The extent to which the administration and the pathetic pundits that propagate their propaganda are able to spout such startling contradictions, despite the documentation of their previous words, with impunity is because people only believe what they want to believe. “America and our allies took an important stand against terror, and evil by freeing an oppressed people in Iraq. The threat to civilized society and order under Saddam has been removed. The weapons of mass destruction Saddam had used on his people in the past are no longer a threat. The WMD he longed to develop will not materialize. I am sure evidence of his WMD programs will be discovered,” White House Chief of Staff Andrew Card wrote on “Ask the White House” – an interactive question/response format, discussing the war on terror. Never mind having not found the weapons themselves, they still don’t have evidence of a weapons program – the pretext the United States, Britain and Australia preemptively bombed.
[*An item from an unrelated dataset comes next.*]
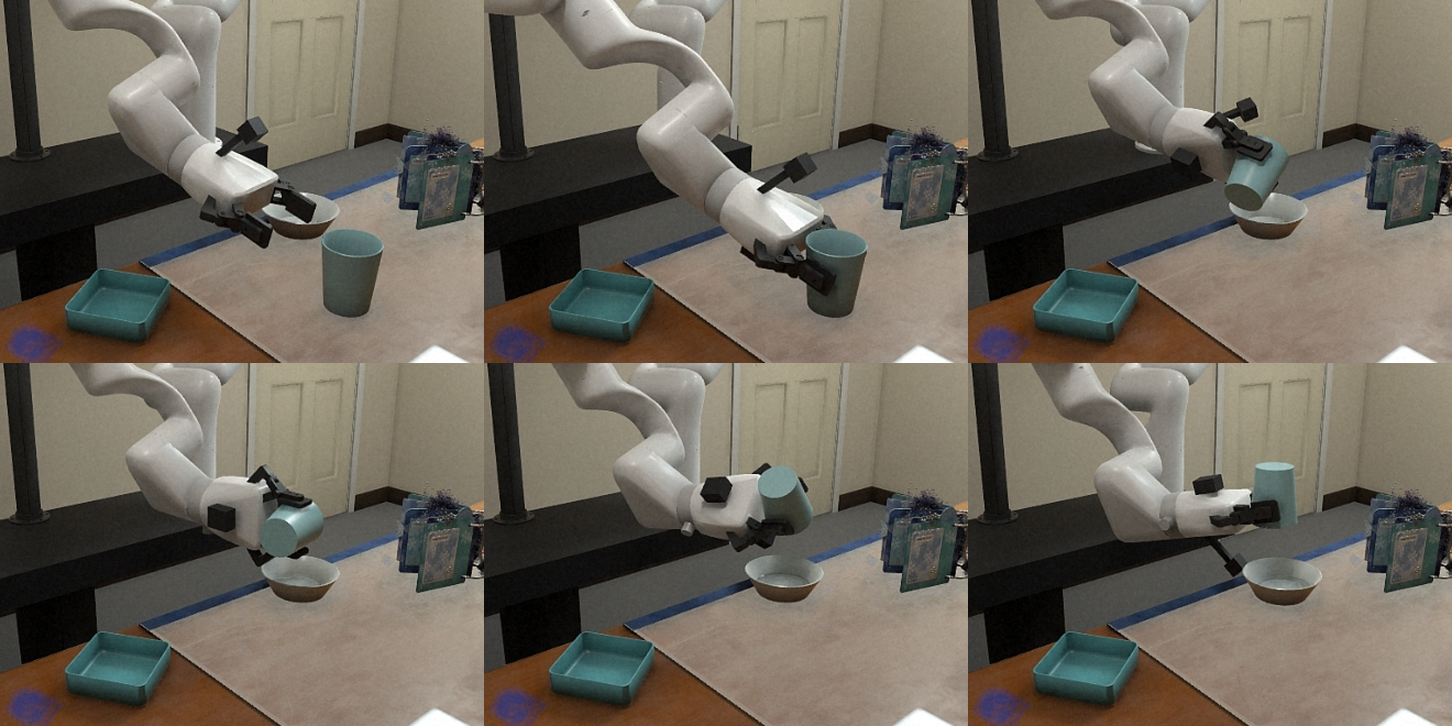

Two years after September 11th, Osama Bin Laden is still meandering in the caves of Afghanistan, America’s ports, infrastructure and borders remain as vulnerable as they ever were, and despite assurances that they would not be, the draconian anti-terrorism measures encapsulated by The Patriot Act are being abused to entrap, punish and violate the rights of innocent citizens and are suddenly being applied to the War on Drugs as well. Will a War on Dissent become the next law enforcement catch-all?

In his speech at the FBI Academy, President Bush sought to expand the death penalty to include the vaguely defined terrorists, as piecemeal additions to The Patriot Act are trial ballooned in the name of patriotism. Advancing capital punishment is not likely to help win over the allies, despite the “pro-life” hypocrisies of Attorney General John Ashcroft and the President, any more than sending Doctor Kervorkian to Guantanamo would win over the pro-choice crowd.

It might be worth remembering one small detail. Before you kill the terrorists, you need to find them.